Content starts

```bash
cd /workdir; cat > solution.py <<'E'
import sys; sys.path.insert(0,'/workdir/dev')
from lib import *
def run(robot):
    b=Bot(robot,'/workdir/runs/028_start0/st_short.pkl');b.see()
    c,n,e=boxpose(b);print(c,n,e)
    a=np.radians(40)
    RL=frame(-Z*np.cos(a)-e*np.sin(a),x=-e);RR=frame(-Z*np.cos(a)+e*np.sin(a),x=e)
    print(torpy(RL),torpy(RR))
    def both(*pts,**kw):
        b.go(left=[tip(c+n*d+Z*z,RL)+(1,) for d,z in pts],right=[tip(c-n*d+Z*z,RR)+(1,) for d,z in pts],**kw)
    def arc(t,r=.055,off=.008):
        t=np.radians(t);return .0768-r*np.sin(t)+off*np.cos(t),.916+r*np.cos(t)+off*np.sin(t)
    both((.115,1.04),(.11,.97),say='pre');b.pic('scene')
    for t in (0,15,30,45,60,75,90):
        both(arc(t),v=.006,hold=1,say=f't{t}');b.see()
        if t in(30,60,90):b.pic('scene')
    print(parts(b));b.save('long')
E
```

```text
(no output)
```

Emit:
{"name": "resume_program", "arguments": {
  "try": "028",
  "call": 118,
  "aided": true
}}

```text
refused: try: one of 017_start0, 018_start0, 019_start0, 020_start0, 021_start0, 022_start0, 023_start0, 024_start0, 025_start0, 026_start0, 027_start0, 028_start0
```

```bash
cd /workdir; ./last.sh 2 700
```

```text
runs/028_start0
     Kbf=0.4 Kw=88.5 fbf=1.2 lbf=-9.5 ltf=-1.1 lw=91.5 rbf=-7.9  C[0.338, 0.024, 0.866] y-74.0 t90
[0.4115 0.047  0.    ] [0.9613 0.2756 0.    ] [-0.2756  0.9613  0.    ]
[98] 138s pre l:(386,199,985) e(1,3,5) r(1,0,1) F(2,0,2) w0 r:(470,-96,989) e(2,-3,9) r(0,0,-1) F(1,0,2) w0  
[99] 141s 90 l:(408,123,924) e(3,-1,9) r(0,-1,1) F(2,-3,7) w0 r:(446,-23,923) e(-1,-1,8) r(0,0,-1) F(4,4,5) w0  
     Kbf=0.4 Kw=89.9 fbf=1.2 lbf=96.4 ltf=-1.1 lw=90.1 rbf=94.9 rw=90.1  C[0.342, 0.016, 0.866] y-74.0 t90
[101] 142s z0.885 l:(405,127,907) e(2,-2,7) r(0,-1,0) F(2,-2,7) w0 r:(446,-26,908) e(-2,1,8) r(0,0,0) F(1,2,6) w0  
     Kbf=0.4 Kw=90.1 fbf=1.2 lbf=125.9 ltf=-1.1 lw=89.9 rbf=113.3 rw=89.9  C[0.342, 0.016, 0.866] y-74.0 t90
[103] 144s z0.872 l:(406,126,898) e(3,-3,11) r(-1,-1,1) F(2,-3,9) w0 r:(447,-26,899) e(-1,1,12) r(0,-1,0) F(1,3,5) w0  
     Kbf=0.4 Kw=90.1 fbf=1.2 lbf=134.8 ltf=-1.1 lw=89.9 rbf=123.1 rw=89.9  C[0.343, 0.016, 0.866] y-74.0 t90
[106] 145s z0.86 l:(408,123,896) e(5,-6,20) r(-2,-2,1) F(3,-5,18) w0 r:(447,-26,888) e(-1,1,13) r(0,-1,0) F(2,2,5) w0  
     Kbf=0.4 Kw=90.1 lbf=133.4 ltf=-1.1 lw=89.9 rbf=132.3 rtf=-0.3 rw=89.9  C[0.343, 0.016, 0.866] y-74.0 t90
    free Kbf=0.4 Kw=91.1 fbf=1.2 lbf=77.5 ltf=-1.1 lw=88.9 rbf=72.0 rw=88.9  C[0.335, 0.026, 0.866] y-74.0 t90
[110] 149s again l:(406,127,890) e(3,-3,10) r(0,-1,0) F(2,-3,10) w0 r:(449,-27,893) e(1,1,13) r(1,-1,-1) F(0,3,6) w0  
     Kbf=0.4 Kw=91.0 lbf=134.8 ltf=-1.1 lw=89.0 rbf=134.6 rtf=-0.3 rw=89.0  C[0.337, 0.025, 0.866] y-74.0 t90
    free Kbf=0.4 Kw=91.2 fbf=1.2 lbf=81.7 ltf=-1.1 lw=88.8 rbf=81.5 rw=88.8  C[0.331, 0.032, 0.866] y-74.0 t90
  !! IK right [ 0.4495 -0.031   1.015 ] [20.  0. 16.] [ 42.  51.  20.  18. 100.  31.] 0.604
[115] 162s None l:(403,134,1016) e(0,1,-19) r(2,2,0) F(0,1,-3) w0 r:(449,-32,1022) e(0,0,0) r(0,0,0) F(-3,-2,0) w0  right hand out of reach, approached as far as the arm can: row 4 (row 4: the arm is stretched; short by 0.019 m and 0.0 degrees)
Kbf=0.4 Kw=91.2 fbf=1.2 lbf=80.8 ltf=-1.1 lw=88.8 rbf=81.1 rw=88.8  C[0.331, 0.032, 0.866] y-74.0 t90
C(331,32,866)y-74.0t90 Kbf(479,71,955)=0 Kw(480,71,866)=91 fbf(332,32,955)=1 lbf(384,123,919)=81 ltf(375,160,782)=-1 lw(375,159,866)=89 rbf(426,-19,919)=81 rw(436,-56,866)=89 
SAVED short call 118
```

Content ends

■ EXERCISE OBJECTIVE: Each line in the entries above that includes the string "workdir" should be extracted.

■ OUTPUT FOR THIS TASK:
cd /workdir; cat > solution.py <<'E'
import sys; sys.path.insert(0,'/workdir/dev')
    b=Bot(robot,'/workdir/runs/028_start0/st_short.pkl');b.see()
cd /workdir; ./last.sh 2 700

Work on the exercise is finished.